The Clean Code Blog

by Robert C. Martin (Uncle Bob)

The First Micro-service Architecture

28 May 2015

In the early 1960s IBM created the 1401 computer. It was wildly popular and exceeded all revenue projections. IBM built 2,800 of them in the first year (1960), and built over 15,000 of them overall. They typically rented for $7,000 per month (~$42,000 in todays dollars) and would have sold (if selling had been an option) for several million dollars.

The 1401 had a clock rate of around 88khz, and as much as 16,000 bytes of core memory. Not 16,384, mind you, 16,000. The machine addressed it’s memory in decimal. Some installations had magnetic tape drives; but many had nothing more than a card reader, card punch, and a line printer. The card reader could read 800 cards per minute. The punch could punch 250 cards per minute. The line printer could print 600 lines per minute.

A 1401 with 8,000 bytes, and no tape drive, could run the FORTRAN compiler. The compiler would read in your FORTRAN program from the card reader, and then punch a self-loading binary executable deck of cards.

If you had 8000 bytes, and had to write a FORTRAN compiler, how would you do it? Remember that compilers generally have to make multiple passes over the source code in order to do their work. So how would you structure the program so that it could pass over the code several times?

Typical Multi-pass Compiler

The obvious choice might be to load the whole compiler into memory, leaving just enough space for some working storage for the symbol table and IO buffers. Thus, if you had a three pass compiler, then on pass one, you would read in the FORTRAN source code, and then punch an intermediate deck that was (hopefully) somewhat smaller than the first deck. Then you’d start pass two, and read in the intermediate deck, and punch another (hopefully smaller) intermediate deck. Finally, you’d start pass three, and read in the final intermediate deck in order to punch the loadable binary deck. …And that’s if there were just three passes. What if there were 5? or 10?

Think of the limitations of this system. How big is the compiler? How much space do you need in order to hold the symbol table? How many cards (80 bytes each) can you read in to your input buffers. What size output buffer do you need to punch the intermediate cards? And how much time is going to be spent by the operator, shuttling cards from the punch back to the reader, over and over again, for each pass?

Let’s say you’ve got a thousand line FORTRAN program. How long is pass 1? Let’s assume that the intermediate deck is 80% the size of the source deck.

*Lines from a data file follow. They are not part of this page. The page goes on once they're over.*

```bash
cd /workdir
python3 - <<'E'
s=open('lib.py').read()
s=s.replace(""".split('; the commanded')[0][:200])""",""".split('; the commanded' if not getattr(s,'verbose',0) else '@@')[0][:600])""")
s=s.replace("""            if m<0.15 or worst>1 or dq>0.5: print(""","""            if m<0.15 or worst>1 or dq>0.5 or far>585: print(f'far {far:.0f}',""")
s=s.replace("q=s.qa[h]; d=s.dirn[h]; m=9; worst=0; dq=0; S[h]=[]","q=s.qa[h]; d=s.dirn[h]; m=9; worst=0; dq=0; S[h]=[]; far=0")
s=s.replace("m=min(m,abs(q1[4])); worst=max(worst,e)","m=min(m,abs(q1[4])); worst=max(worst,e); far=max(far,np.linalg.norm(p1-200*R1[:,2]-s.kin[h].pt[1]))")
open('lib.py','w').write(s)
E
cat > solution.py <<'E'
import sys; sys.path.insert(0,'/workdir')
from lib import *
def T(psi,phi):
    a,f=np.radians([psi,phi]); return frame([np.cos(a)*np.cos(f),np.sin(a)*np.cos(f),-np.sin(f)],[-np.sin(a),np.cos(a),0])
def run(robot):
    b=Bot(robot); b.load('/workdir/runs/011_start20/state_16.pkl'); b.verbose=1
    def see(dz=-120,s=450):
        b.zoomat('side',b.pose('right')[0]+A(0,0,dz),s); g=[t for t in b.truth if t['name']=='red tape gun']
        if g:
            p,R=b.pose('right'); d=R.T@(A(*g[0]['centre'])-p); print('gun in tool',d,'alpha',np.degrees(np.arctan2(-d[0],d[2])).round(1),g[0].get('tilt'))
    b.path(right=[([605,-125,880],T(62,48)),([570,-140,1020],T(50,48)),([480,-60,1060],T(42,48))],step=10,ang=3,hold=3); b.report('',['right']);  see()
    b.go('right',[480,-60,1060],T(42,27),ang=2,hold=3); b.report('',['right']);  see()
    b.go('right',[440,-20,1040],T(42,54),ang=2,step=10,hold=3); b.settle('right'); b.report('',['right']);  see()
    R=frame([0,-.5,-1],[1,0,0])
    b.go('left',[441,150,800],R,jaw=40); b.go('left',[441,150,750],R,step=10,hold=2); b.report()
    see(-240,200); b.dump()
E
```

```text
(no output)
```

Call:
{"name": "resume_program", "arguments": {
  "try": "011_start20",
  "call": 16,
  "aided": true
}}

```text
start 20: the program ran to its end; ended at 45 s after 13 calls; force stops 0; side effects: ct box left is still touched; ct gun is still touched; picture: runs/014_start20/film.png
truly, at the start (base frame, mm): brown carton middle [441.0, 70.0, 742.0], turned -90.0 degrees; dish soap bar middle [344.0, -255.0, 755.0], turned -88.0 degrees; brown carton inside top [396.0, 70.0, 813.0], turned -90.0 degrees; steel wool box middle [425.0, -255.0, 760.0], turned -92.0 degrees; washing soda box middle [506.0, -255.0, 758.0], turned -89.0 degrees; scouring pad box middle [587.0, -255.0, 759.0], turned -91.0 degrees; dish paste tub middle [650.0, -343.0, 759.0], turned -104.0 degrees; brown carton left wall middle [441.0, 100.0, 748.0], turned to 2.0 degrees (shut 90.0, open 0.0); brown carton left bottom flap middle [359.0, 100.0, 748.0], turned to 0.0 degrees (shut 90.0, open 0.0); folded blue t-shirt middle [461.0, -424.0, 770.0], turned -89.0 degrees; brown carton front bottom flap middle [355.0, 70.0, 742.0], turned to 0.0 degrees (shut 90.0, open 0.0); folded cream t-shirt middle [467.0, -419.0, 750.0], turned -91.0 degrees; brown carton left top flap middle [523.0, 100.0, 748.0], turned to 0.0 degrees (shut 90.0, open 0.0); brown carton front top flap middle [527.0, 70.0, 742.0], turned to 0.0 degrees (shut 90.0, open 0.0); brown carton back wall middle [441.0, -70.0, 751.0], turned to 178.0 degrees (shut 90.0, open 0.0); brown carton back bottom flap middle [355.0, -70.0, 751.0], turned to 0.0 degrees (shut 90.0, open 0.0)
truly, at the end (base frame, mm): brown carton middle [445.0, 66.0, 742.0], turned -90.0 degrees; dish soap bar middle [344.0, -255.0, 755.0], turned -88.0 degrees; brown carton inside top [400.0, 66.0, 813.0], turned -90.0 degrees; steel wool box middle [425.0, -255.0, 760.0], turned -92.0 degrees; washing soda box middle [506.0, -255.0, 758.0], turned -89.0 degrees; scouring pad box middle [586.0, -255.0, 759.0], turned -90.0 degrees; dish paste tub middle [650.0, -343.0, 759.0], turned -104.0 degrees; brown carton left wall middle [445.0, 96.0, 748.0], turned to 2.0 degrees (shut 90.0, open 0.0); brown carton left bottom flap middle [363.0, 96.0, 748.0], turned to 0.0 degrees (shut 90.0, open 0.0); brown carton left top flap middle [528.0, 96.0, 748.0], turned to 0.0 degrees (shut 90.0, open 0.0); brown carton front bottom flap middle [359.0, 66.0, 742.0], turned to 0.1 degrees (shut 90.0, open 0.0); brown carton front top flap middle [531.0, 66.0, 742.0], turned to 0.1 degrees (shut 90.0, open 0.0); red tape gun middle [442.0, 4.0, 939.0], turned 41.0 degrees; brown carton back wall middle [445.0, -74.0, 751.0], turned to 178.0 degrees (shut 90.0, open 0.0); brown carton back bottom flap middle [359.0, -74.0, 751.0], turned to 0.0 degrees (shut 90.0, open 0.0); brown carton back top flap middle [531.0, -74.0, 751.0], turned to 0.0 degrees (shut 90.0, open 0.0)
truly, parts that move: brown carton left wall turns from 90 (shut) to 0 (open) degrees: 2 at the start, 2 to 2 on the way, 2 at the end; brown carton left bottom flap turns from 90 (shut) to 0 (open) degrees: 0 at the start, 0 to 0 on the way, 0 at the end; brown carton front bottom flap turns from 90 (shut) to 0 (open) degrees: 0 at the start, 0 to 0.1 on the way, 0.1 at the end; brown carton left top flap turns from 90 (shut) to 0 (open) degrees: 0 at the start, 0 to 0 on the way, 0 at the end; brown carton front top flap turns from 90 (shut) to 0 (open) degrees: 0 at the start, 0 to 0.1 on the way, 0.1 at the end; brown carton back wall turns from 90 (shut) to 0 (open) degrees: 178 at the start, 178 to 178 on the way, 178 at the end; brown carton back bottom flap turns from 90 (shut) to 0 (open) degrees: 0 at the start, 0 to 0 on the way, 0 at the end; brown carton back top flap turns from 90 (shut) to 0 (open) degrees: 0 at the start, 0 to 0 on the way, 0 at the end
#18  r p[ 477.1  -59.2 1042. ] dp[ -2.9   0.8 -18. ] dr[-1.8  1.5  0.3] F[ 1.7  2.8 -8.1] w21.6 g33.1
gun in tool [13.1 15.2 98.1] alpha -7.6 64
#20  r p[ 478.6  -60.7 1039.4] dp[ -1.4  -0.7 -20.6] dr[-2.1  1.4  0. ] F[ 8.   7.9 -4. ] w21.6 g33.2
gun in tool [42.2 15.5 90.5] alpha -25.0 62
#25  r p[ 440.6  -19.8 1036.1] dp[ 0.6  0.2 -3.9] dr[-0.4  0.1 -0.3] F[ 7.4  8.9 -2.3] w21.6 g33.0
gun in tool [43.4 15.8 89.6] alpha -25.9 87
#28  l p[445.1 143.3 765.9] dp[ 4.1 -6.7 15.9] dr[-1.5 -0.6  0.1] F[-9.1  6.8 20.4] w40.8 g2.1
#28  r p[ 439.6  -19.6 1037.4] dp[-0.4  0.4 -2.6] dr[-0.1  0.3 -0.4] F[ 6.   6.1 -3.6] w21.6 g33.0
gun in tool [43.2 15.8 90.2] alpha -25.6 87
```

So you’ve got to punch 800 cards at 250 per minute. You also have to read 1000 cards at 800 per minute. You can do that math. It’s just over 4 minutes of IO time. And remember, with an 88khz clock rate, computation time was likely significant. Each pass would be a bit shorter than the one before it; but given operator time, and the possibility of a handing error (dropping the cards) we can estimate that our 1,000 line FORTRAN program would require several minutes per pass, keeping the operator busy the whole time. A five pass compilation might require an hour of dedicated operator time; and a lot of wasted intermediate cards. Not to mention wear and tear on the card punch.

Microservices

But that’s not what the plucky folks at IBM did. They used an entirely different approach. They read the source code in once, and held the entire source program in memory! They made Sixty three passes over the source code; and they did that by using microservices. They called them phases.

Almost all the memory in the computer was used to store the source code. They held back a few hundred bytes for the executable phases. If you get rid of all the extra blanks, the comments, and other non-essentials, you can hold a pretty big program in 7000+ bytes.

Each compiler phase averaged 150 instructions. Each was read in from the card reader (or mag tape if you had it). Each phase would make a pass over the source code, replacing that source code with smaller intermediate results. So from phase to phase, as the source code took up ever less space, there was ever more working storage for symbol tables and variables. When each phase was complete, the next phase would be read in from the card reader (or tape) and executed. The final phase punched the output result (or wrote it to tape).

What did these phases do? You can read about the details here. In short, these phases swept through the source code, reorganizing it, eliminating redundancy, shortening keywords, replacing variables with addresses, replacing function and subroutine references with addresses, and gradually, inexorably grinding that source code down into binary code.

I have just one word for that. Incredible.

Imagine breaking down the problem of compilation into 62 different programs, each of which can run only once. Each of which must run in the memory vacated by the previous program. Each of which must consume the output of the previous, and prepare the input to the next.

Of course these little programs were microservices, and the compiler used a microservice architecture – in 1960.

Which just goes to show that there’s nothing new under the Sun.